Male smokers have stubbed out in even bigger numbers - down from 58 per cent in 1964.

The estimates were compiled by leading University of WA population health epidemiologist D'Arcy Holman and Australian Council on Smoking and Health president Mike Daube.

Separate figures from the Cancer Council WA show smoking-related deaths have also nosedived in men, with the risk of dying of lung cancer falling from one in 19 men in the 1960s to one in 28 in 2011.

While the risk is lower in women - one in 42 - lung cancer remains their biggest cancer killer, well above deaths from breast cancer. Professor Daube said the decline in smoking over the past 50 years had been an extraordinary triumph for public health and caused a massive cultural change.

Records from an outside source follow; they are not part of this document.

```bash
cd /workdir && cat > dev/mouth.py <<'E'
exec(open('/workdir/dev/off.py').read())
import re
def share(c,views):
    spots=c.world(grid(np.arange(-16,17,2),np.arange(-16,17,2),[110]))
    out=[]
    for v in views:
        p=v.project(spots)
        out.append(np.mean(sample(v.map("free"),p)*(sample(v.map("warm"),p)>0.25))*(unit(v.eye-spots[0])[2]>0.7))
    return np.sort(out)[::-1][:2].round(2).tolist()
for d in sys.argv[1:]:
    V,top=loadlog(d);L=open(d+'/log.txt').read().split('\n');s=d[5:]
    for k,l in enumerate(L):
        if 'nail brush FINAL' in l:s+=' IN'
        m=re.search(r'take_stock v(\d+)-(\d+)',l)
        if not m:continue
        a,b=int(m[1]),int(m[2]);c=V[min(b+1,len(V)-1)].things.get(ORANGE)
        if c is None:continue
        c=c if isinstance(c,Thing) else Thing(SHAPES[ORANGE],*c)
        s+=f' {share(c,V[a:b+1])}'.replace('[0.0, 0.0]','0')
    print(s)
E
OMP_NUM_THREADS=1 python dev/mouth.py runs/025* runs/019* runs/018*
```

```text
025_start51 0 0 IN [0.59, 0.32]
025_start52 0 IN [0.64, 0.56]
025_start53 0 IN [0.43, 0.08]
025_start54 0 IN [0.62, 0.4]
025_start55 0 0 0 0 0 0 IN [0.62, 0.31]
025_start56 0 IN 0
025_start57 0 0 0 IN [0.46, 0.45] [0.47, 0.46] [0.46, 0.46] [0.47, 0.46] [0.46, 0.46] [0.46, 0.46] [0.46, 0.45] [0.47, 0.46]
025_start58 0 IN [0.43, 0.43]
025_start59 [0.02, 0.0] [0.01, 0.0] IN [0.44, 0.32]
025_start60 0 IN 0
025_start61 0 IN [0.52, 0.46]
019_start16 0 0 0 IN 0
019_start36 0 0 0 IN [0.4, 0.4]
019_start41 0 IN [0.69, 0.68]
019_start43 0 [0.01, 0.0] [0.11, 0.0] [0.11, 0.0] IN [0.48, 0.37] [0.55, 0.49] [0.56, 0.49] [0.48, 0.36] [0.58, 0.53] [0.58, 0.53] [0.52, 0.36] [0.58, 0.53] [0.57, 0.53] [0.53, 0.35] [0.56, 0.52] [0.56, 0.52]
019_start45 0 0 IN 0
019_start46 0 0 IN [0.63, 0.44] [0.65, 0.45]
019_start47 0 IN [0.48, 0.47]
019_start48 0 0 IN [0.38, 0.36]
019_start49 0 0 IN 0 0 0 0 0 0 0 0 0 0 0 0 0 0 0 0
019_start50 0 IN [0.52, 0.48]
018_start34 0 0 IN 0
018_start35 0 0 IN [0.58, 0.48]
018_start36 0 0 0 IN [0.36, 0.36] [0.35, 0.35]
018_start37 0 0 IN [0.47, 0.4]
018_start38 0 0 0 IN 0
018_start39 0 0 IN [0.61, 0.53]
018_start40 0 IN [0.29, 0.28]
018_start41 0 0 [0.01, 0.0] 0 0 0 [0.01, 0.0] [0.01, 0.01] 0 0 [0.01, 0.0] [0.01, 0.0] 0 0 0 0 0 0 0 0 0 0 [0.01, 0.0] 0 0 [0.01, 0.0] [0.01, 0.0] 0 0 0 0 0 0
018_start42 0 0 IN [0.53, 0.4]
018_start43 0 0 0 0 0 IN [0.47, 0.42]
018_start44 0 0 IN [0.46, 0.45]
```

"When you stand back and look at those numbers, they are quite remarkable and it is hard to think of anything else we have done over recent decades that has done so much to keep people alive and healthy," he said.

There had also been a huge loss of life since the landmark report was released, with an estimated 800,000 Australians dying from smoking, and there was growing evidence about the wider harms of smoking and passive smoking.

Cancer Council WA director of education and research Terry Slevin said thousands of cases of cancer had been prevented in WA because of anti-smoking measures, many of which people said could not be done, such as banning smoking on long-haul flights.

"We know that if tobacco was coming on to the market now, there is no way it could be legally sold," he said.